And of course, it goes without saying that The Booklovers' Guide to Wine itself includes a most comprehensive historical overview of the story of wine told in a most informative and entertaining manner!


Friday, February 23, 2018

FAVORITE WINE BOOKS [1]


GENERAL BOOKS ON WINE:

Johnson, Hugh, and Jancis Robinson, World Atlas of Wine, Barnes & Noble Books, 2017.
I have been reading Hugh Johnson’s World Atlas of Wine since the first edition was published in 1971. Since the release of the fifth edition in 2006 he has partnered with Jancis Robinson. That I have been buying, reading and enjoying each edition of this book for almost half a century I think says it all. The maps, the writing, the knowledge – fabulous!

Johnson, Hugh: Pocket Wine Book, Mitchell Beazley, 2018
This is a genuine ‘pocket book’ in the sense it will fit conveniently in your pocket. If you are interested in specific labels and specific vintages from anywhere in the world, this book, which is reissued every year, is indispensable.

Keevil, Susan: Wines of the World, Metro Books, 2010.
This is a beautiful, visual reference guide to wine with the focus on different countries, wine regions and individual terroirs. It is packed with great photographs and maps plus buying information and price guides.

MacNeil, Karen: The Wine Bible, Workman Publishing, 2000.
This is another general guide to all the major wine regions of the world, but the maps and illustrations only play a secondary role to the text. Karan McNeil’s metaphors, descriptions and informed observations are always, fresh, unique, entertaining and stimulating.

Robinson, Jancis: Guide to Wine Grapes, Oxford University Press, 1996. 
Sadly out of print, this wonderful, pocket-sized guide is still available for a few dollars at various on-line booksellers.  Her newer version is much more comprehensive, Wine Grapes: A Complete Guide to 1,368 Vine Varieties, Including Their Origins and Flavours but with a price tag of about $140, I am perfectly happy with the pocket version.
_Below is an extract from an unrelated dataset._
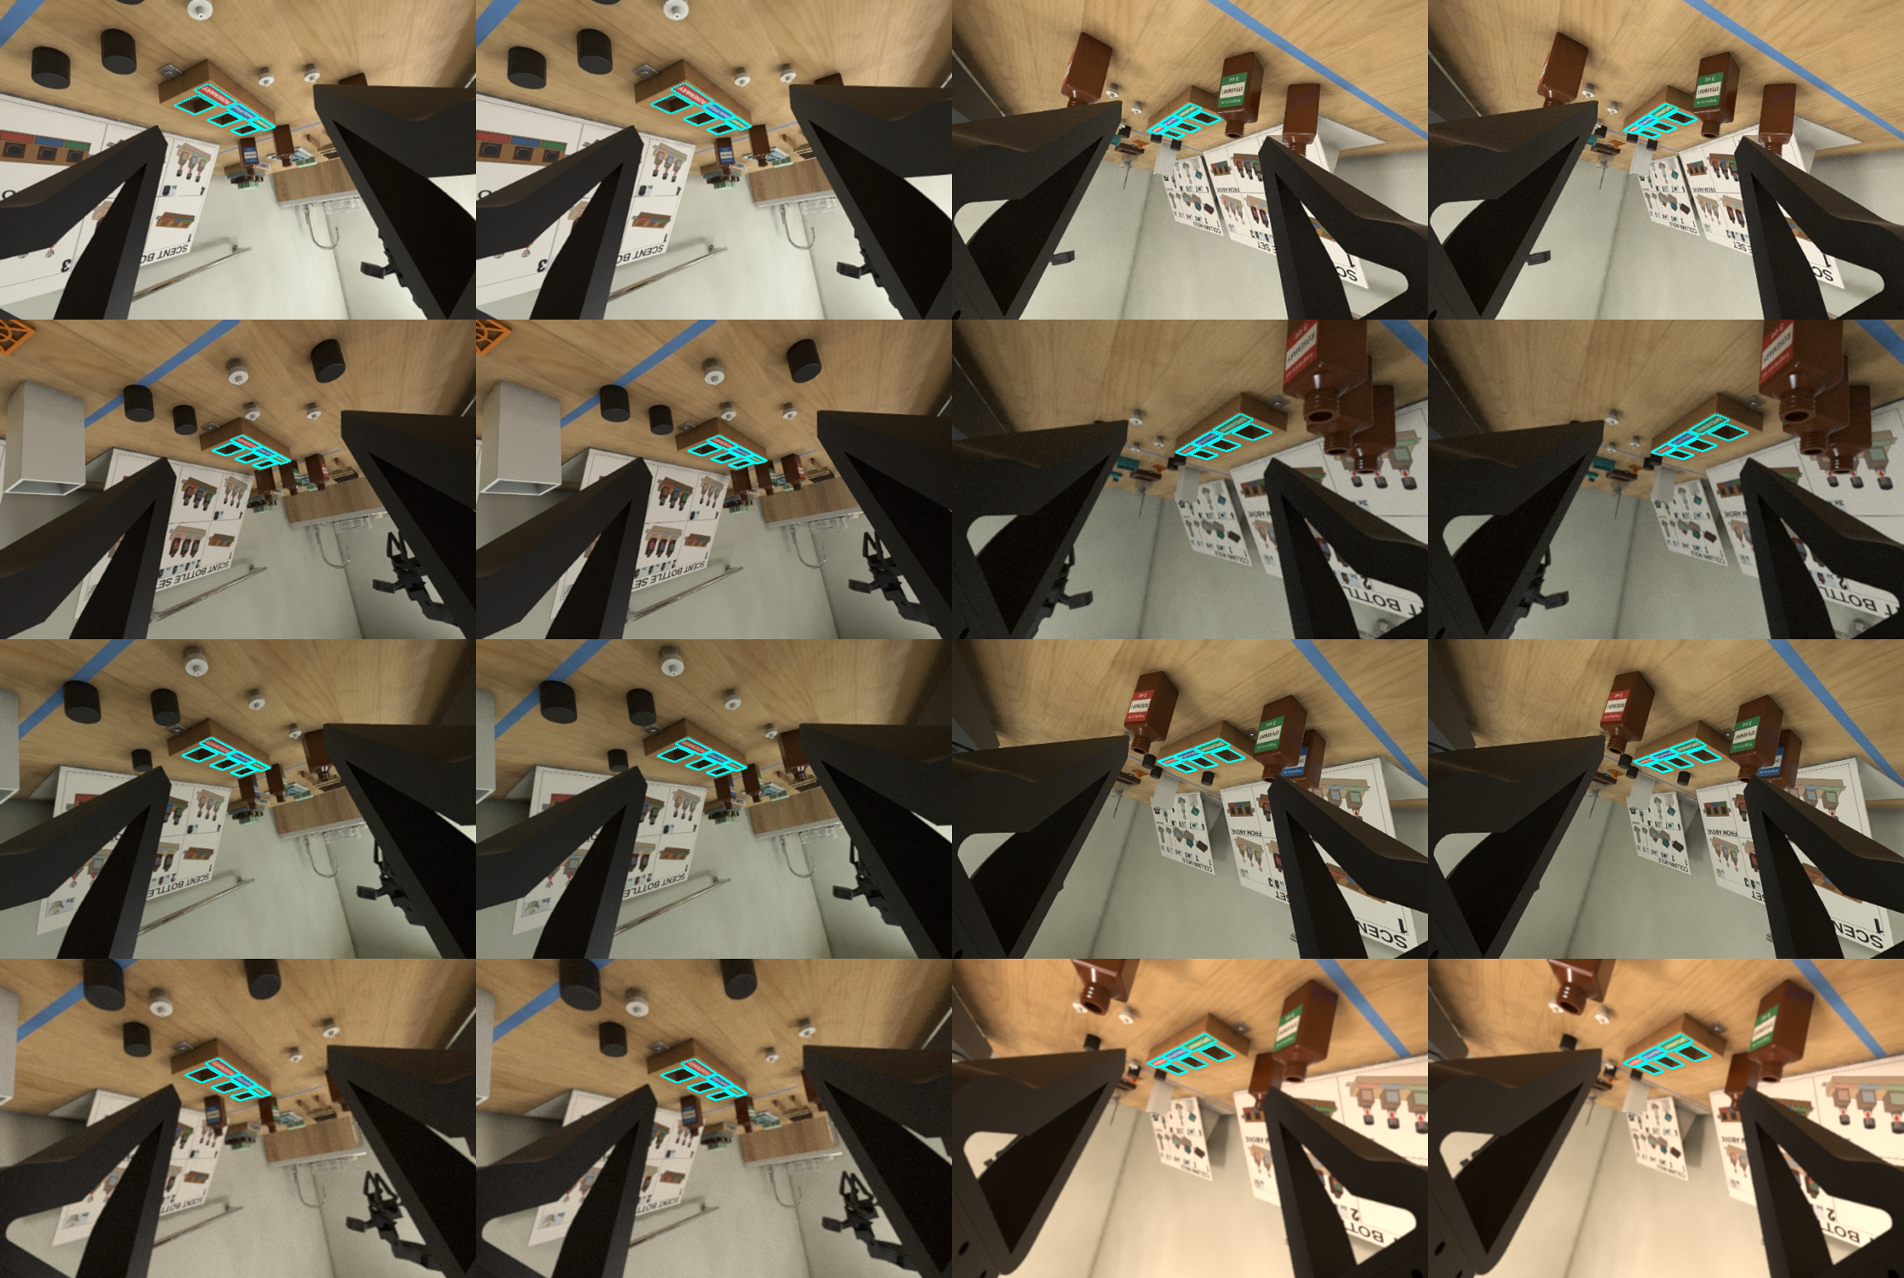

Robinson, Jancis, ed.: Oxford Companion to Wine, Oxford University Press, 2006. 
At $40.00, this is not a cheap book either – but it is worth every penny. This is the ultimate reference book and source of all information about wine. If you have just one wine book in your library, this should be it, - in addition to The Booklovers' Guide to Wine of course!



Sunday, February 18, 2018

WINE AND THE DRAGON [2]


  CHINA [2]:   Although most Chinese wine comes from the Xinjiang Autonomous Region on the border with Pakistan, Afghanistan, Tajikistan, and Kazakhstan, a new northern area, Ningxia Province, also bordering the Gobi Desert, is rapidly becoming the center of China’s fine-wine industry. With 160,000 acres of vineyards planned by 2020, Ningxia will be three times the size of Napa. The French luxury goods giant LVMH has recently invested $28 million in a state-of-the-art winery called Chandon. An international competition named "Bordeaux Against Ningxia" was held in Beijing in December 2011, when experts from China and France tasted five wines from each region. Ningxia was the clear winner, with four out of five of the top wines. The best wine in the whole competition was the 2009 Chairman's Reserve, a Cabernet Sauvignon which even Robert Parker rated as “not bad.” It is unclear whether the name referred to Chairman Mao and his Little Red Book.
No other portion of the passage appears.